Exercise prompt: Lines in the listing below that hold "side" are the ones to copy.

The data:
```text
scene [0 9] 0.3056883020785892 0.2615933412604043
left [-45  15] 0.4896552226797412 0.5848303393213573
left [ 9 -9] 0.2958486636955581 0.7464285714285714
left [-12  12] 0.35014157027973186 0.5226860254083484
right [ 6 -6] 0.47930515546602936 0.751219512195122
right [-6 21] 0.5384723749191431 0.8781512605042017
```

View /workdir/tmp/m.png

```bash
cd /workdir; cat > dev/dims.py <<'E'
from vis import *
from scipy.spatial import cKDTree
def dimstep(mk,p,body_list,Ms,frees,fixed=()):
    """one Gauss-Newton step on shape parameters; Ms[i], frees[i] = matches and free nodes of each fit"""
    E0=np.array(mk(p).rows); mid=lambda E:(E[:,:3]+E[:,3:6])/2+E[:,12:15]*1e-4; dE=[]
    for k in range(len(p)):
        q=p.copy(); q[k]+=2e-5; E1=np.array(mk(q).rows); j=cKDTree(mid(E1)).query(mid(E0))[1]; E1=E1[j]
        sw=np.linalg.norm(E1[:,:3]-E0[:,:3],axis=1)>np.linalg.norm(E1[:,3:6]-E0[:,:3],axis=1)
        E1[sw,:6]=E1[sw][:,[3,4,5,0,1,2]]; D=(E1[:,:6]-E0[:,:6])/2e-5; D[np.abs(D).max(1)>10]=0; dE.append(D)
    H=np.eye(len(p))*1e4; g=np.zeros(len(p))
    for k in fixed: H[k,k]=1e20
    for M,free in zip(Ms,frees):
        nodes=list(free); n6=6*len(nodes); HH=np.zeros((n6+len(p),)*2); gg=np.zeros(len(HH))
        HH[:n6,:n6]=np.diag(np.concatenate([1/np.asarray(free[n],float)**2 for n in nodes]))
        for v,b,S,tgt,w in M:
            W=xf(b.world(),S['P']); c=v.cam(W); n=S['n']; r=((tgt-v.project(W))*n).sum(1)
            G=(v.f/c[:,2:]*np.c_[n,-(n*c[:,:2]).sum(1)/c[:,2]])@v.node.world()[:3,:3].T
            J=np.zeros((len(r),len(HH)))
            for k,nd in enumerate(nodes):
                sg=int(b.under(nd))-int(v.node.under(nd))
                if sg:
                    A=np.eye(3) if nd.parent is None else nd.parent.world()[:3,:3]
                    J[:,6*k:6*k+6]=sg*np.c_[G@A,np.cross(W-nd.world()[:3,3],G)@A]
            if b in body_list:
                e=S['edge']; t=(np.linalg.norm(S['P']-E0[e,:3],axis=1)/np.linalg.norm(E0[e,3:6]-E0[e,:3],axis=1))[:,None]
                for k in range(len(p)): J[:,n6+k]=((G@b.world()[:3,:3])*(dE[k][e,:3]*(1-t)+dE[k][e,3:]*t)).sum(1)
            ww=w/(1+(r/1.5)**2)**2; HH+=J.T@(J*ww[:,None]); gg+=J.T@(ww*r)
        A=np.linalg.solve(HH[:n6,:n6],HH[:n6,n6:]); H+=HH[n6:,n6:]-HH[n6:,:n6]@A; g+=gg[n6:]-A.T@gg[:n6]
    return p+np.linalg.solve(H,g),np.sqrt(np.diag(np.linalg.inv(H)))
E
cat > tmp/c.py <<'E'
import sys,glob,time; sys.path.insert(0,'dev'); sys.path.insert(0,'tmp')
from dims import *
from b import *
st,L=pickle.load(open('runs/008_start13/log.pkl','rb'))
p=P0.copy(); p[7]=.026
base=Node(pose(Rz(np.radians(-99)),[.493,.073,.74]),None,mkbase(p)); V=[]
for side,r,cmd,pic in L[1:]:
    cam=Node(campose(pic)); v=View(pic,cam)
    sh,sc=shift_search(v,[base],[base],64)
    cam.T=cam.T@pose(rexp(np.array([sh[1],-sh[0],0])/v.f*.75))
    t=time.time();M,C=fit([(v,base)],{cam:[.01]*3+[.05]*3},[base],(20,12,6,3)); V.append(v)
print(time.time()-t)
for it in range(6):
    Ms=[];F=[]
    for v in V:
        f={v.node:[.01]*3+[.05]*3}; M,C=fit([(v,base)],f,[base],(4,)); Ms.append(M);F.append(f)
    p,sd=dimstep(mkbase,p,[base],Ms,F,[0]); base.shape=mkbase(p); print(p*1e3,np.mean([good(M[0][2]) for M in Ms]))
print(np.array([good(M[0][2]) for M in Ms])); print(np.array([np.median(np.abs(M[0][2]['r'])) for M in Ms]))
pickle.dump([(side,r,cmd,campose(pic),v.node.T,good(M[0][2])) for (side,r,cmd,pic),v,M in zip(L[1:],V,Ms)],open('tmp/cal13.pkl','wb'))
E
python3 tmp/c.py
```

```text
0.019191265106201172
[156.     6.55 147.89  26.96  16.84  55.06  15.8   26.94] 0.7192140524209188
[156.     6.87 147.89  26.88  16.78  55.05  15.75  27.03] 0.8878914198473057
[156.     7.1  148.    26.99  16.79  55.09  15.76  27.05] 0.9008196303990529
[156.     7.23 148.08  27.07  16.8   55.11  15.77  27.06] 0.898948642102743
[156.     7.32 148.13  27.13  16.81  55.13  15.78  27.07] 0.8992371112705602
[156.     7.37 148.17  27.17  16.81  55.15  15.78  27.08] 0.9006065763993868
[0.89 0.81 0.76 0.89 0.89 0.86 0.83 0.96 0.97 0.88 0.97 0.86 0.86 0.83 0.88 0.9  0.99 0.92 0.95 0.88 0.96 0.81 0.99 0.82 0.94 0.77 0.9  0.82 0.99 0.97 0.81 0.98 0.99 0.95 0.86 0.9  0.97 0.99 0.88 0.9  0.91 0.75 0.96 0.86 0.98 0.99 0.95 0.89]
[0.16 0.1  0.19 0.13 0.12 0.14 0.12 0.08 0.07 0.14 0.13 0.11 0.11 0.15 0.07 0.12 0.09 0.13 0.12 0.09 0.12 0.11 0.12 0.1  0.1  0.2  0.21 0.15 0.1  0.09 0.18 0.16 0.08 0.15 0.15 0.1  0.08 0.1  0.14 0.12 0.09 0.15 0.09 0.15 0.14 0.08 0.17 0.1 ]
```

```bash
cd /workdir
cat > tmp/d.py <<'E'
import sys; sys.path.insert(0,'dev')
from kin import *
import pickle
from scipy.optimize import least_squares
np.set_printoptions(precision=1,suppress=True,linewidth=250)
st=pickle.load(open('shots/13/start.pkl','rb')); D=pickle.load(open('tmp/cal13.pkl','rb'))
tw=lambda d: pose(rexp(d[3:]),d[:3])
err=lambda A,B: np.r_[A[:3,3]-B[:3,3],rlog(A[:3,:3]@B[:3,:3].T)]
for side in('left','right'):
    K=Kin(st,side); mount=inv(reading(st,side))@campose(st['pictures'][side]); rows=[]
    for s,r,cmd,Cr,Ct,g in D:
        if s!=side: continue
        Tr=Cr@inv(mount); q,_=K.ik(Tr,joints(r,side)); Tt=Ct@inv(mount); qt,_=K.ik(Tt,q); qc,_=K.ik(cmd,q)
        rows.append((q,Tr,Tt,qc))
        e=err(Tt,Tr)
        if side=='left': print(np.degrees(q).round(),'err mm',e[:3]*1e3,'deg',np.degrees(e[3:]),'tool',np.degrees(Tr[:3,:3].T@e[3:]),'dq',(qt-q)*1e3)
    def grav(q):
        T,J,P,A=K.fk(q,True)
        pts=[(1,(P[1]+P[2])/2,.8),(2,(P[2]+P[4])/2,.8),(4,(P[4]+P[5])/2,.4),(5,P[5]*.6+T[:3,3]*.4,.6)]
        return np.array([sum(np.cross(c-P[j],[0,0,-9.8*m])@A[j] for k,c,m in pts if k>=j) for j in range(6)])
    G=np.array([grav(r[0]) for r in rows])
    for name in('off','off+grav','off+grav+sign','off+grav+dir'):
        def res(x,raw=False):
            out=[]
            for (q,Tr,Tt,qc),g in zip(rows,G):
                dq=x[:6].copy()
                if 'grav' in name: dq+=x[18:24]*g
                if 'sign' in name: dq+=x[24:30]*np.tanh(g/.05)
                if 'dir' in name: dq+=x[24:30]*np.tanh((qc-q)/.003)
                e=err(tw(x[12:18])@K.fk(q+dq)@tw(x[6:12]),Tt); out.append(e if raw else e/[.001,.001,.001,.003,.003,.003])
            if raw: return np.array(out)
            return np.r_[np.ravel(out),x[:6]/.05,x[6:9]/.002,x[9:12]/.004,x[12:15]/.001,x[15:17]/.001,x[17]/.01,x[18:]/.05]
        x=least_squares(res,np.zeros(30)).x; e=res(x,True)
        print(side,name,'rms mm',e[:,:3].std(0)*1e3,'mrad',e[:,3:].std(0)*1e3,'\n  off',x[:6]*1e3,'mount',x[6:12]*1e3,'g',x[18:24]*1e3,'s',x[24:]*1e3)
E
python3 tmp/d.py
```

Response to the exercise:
for side,r,cmd,pic in L[1:]:
pickle.dump([(side,r,cmd,campose(pic),v.node.T,good(M[0][2])) for (side,r,cmd,pic),v,M in zip(L[1:],V,Ms)],open('tmp/cal13.pkl','wb'))
for side in('left','right'):
    K=Kin(st,side); mount=inv(reading(st,side))@campose(st['pictures'][side]); rows=[]
        if s!=side: continue
        Tr=Cr@inv(mount); q,_=K.ik(Tr,joints(r,side)); Tt=Ct@inv(mount); qt,_=K.ik(Tt,q); qc,_=K.ik(cmd,q)
        if side=='left': print(np.degrees(q).round(),'err mm',e[:3]*1e3,'deg',np.degrees(e[3:]),'tool',np.degrees(Tr[:3,:3].T@e[3:]),'dq',(qt-q)*1e3)
        print(side,name,'rms mm',e[:,:3].std(0)*1e3,'mrad',e[:,3:].std(0)*1e3,'\n  off',x[:6]*1e3,'mount',x[6:12]*1e3,'g',x[18:24]*1e3,'s',x[24:]*1e3)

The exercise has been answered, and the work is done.